With the adrenalin purged from their systems, the aches and pains of fleeing the Seques the previous night settled uncomfortably in every joint and muscle.
Shaking free the pins and needles coursing through his calves and feet, Vance walked through the outpost to check the other survivors.
Most huddled against walls, weapons clutched protectively against their chests.
Living through a night of fear left their faces drawn and sunken.
Their haunting eyes followed him, as he passed.
He wasn’t sure what their reaction would be if he approached.
All were on edge, waiting for a single Seque to discover a weakness in their defenses and slaughter them all.
If Vance made a sudden move toward any of those soldiers, there was a strong chance he’d be shot.
Lost in his thoughts, Vance ignored his surroundings and kept walking.
The one thing he never wanted was to carry the guilt and heartache of losing more soldiers.
His team relied on him to carry them through every hardship.
Most of them were dead, and his heart was hardened to the two who survived.
Even if inadvertently, their actions caused countless deaths.
Still, he wondered if his hatred was misplaced.
Eza and Yen made a dangerously poor decision to open the disk, but Captain Young was the one who destroyed them.

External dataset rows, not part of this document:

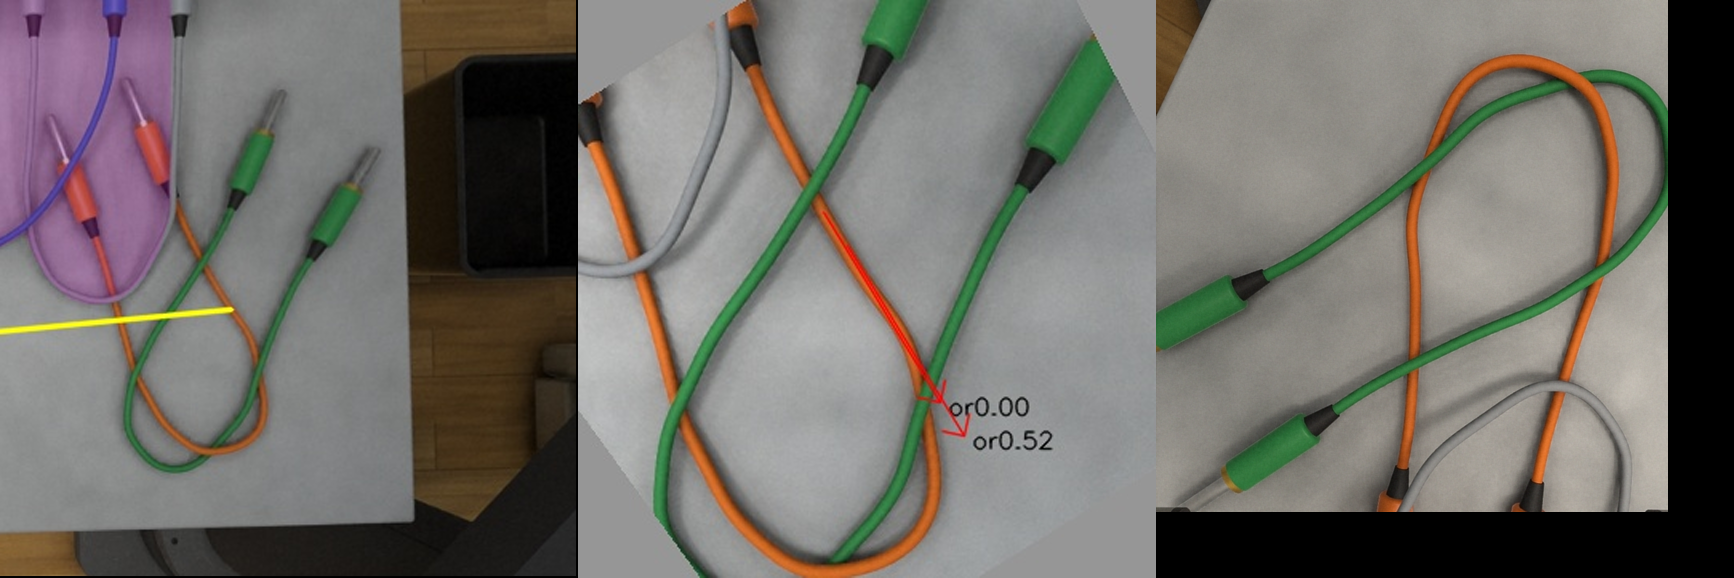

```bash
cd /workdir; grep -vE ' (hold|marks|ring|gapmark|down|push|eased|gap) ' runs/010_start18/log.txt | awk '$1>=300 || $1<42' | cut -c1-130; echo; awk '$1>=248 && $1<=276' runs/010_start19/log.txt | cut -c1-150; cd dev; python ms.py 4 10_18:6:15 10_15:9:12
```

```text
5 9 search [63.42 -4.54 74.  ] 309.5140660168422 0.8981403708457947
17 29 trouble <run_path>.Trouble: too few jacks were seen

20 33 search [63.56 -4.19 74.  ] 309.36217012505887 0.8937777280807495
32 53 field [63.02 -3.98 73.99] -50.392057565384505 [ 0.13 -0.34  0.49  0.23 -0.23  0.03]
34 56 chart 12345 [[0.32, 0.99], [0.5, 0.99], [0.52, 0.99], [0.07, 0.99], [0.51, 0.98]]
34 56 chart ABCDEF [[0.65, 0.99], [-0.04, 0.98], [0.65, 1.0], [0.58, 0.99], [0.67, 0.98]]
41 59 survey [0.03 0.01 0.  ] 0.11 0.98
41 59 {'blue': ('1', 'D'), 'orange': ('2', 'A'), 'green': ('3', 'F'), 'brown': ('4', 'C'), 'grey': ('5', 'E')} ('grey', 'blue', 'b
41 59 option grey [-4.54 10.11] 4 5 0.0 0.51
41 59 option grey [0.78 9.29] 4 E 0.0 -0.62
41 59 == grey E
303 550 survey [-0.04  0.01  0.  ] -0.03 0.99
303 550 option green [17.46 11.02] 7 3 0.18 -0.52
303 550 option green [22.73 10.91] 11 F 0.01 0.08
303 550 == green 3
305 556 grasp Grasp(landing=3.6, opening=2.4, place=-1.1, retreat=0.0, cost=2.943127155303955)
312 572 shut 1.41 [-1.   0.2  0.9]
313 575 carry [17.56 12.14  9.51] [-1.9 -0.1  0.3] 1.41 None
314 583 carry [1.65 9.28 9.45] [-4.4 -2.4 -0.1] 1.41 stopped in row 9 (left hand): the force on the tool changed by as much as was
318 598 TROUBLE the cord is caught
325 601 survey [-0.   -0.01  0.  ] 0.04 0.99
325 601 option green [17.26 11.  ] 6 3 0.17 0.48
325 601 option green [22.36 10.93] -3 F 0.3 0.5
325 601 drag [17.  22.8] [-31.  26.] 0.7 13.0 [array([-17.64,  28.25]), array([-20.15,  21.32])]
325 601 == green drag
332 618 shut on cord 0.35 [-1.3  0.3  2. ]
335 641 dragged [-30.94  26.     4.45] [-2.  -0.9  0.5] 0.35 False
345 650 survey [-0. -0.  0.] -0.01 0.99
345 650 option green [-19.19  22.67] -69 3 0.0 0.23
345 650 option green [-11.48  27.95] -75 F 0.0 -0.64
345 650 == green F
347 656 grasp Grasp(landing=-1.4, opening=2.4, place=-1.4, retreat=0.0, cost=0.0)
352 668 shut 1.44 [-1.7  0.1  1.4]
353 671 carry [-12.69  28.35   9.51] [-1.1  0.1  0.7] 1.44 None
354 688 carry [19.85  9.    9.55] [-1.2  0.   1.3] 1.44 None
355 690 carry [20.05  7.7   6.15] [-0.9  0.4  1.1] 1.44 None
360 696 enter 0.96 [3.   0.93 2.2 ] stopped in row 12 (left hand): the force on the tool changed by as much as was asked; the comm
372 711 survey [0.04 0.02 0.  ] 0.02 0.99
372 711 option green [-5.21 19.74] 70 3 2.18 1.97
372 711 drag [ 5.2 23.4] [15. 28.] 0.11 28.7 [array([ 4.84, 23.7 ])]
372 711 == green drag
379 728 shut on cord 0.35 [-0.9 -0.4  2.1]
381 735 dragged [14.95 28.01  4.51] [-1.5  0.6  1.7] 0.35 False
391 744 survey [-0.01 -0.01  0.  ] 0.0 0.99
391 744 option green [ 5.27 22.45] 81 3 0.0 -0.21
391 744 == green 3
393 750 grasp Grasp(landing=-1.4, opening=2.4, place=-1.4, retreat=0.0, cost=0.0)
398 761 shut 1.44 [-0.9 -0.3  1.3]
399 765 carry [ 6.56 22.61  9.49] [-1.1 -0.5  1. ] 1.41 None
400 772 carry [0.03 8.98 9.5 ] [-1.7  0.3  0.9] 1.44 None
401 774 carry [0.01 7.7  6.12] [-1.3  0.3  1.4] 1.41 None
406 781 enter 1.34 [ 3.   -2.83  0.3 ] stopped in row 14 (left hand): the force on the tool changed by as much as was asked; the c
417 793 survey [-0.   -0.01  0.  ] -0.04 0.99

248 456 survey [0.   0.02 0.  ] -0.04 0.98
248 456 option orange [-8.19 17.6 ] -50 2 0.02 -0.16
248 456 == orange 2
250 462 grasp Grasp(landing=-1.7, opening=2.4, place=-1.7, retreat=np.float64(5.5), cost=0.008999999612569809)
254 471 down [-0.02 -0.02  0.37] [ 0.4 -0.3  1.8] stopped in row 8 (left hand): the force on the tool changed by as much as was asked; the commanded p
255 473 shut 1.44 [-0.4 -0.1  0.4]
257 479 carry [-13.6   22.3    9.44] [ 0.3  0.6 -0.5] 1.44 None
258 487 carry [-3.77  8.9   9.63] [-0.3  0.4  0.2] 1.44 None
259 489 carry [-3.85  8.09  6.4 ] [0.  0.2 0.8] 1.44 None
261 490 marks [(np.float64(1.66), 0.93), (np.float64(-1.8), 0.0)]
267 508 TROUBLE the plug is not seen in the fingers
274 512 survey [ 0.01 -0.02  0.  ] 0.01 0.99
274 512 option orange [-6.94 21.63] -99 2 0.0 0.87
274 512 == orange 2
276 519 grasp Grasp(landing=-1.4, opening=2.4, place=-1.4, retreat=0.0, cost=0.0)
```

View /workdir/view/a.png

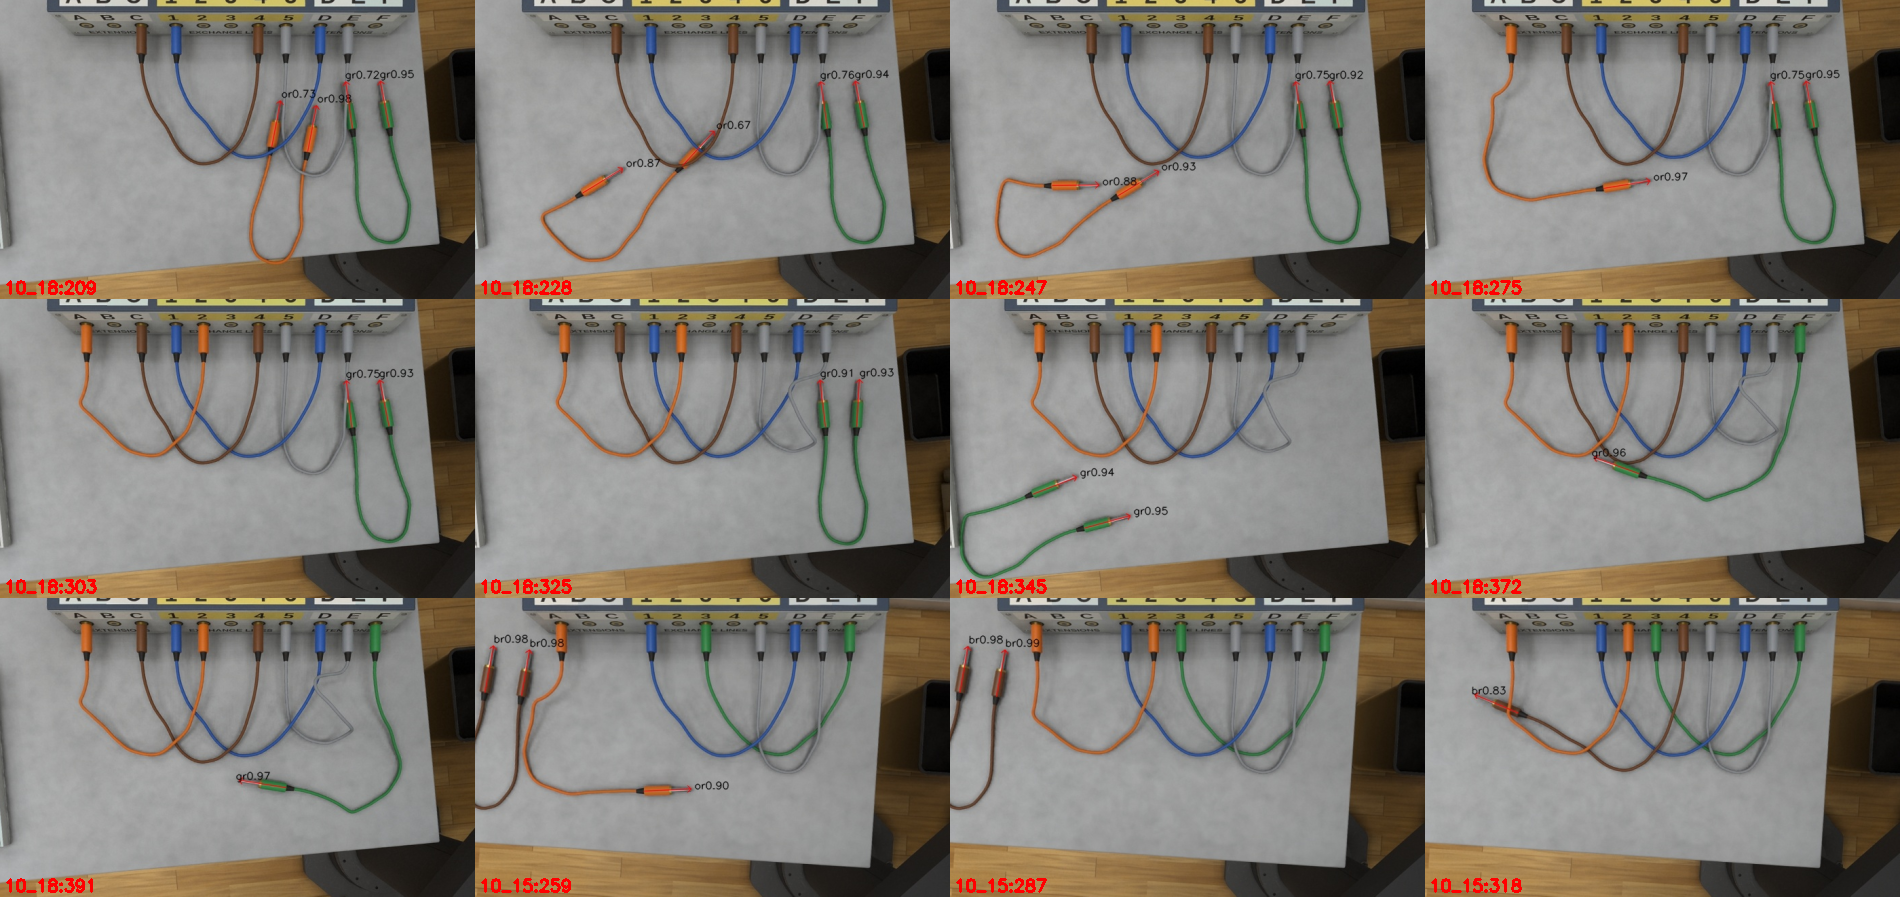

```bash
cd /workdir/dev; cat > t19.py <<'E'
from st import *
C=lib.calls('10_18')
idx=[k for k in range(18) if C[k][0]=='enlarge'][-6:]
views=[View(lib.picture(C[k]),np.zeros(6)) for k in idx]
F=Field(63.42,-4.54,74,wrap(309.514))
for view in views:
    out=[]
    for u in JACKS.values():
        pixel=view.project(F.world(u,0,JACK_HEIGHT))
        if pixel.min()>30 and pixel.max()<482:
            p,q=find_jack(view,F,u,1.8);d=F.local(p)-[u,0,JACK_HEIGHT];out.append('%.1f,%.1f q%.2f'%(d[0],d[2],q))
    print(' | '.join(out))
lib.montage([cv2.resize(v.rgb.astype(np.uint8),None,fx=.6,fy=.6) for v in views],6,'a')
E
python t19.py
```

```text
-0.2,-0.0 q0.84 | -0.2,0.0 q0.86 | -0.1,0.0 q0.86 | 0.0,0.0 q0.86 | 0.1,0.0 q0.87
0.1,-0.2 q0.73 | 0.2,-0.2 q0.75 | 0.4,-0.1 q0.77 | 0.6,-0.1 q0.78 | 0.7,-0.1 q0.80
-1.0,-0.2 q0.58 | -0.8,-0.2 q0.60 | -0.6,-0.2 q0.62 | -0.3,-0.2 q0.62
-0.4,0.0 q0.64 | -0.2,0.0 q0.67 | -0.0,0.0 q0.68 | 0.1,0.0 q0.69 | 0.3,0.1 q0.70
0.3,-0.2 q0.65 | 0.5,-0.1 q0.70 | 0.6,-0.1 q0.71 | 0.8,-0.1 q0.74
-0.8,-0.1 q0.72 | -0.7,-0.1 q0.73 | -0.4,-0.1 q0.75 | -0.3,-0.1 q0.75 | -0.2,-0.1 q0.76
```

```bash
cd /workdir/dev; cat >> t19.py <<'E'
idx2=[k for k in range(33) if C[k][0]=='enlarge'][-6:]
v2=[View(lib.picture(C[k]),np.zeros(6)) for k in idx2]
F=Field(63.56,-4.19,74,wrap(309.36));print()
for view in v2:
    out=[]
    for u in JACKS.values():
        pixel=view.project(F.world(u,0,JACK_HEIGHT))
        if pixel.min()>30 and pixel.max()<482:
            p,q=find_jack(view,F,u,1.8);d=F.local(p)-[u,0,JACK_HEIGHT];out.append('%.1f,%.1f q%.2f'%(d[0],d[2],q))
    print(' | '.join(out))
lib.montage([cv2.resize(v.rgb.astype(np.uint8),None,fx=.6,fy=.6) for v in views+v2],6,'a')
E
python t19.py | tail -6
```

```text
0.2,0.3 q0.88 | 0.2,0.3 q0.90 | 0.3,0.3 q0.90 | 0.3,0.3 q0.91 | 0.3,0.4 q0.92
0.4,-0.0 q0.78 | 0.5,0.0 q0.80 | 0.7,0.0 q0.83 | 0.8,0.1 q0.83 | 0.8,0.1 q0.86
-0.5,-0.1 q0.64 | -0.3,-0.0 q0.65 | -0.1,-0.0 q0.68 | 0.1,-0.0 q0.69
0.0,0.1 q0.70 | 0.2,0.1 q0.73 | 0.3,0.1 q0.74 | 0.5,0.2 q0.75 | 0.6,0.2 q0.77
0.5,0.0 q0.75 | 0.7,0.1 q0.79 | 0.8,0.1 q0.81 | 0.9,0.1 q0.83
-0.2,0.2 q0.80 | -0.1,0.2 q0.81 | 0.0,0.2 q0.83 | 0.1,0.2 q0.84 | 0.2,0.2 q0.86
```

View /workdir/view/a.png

He sent them into a trap and executed Aleiz.
Vance’s desire for vengeance returned, surging through his blood.
He would find a way off the planet if for no other reason than to exact that revenge.
“How long do you plan to ignore us?” Eza called from behind.
He was so lost in thought, he walked past the Wyndgaart without noticing him.
Vance paused, then shrugged.
“I don’t know,” he admitted.
“Ignoring you seems like the best course of action, especially in our current situation.”
Eza slid from the table on which he sat and walked up beside the Pilgrim.
“Yen and I screwed up.
We both know that.
Don’t you think we feel enough guilt already for what happened here?”
“I don’t know.”
He turned toward Eza with a stern stare.
“Do you feel guilty enough for all these soldiers’ deaths?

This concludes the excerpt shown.